I loved our protagonist, Prue. She’s gutsy and glorious, a whip-quick girl who uses wit and wiles in her Wildwood journey to saving her brother. I especially loved that Prue was a girl – she’s the protagonist mothers will want their daughter to read, and she’s the girl to meet the wishes of anyone who ever fantasized what ‘Harry Potter’ could have been with Hermione in the lead (she’s that cool!).

And, of course, how can I not touch on Wildwood itself – the book’s title and, arguably, most important character. I loved the setting, especially since it’s actually situated in a future Portland (as opposed to a wardrobe wonderland or rabbit hole dimension);

There were no city names here; no network of wandering yellow lines demarking highways and roads. Only vast puddles all shades of green and white and the occasional squiggly blue line linking the myriad remote lakes that peppered the landscape. “There are places in the world where people just don’t end up living. Maybe it’s too cold or there are too many trees or the mountains are too steep to climb. But whatever the reason, no one has thought to build a road there and without roads, there are no houses and without houses, no cities.” He flipped back to the map of Portland and tapped his finger against the spot where “I.W.” was written. “It stands for ‘Impassable Wilderness.’ And that’s just what it is.”

I loved that Wildwood was situated and juxtaposed with reality – it seems to bring a little bit more magic to the tale.
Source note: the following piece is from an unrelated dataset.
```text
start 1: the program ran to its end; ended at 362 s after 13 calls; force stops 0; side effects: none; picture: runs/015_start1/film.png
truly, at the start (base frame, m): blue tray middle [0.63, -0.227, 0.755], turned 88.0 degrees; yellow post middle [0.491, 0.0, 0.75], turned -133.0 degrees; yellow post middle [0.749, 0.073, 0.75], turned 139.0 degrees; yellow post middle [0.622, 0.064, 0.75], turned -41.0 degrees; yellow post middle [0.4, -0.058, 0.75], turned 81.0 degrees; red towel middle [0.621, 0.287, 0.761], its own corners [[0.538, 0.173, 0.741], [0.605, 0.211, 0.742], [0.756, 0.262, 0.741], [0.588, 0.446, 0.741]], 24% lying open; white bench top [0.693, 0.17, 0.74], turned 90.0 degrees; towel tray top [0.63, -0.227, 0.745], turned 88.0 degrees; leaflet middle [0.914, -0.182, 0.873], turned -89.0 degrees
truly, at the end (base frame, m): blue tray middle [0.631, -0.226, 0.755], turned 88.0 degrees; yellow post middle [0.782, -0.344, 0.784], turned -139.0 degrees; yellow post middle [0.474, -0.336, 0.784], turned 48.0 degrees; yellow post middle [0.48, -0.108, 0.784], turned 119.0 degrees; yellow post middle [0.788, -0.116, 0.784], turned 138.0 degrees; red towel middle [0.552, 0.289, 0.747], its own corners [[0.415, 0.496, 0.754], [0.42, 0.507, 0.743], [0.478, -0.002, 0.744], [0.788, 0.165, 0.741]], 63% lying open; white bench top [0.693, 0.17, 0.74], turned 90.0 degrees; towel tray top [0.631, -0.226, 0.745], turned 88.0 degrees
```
‘Wildwood’ is an impressive new children’s book, and should go down as a modern classic. Amazon lists the reading age to be between 9–12 years (possibly even lower … if read with an adult for hand-holding during some scary battle scenes). But Colin Meloy and Carson Ellis have also come up with an accompanying soundtrack list for the book, which features at least two Led Zeppelin songs – and this should be some indication that ‘Wildwood’ is not just meant for the enjoyment of the younger set. Anyone who has hummed along to one of Meloy’s dark songs will know that they’re in for a treat with his children’s literary foray. In the overgrown and magically overrun landscape of the Wildwood, where a murder of crows ambushes a baby boy and ivy has a taste for blood… Meloy’s wicked melodies and haunting lyrics are actually well suited to a Grimm-esque Fairytale world with a kick-butt heroine whose guts and determination will have you turning the page to keep up with her. Brilliant!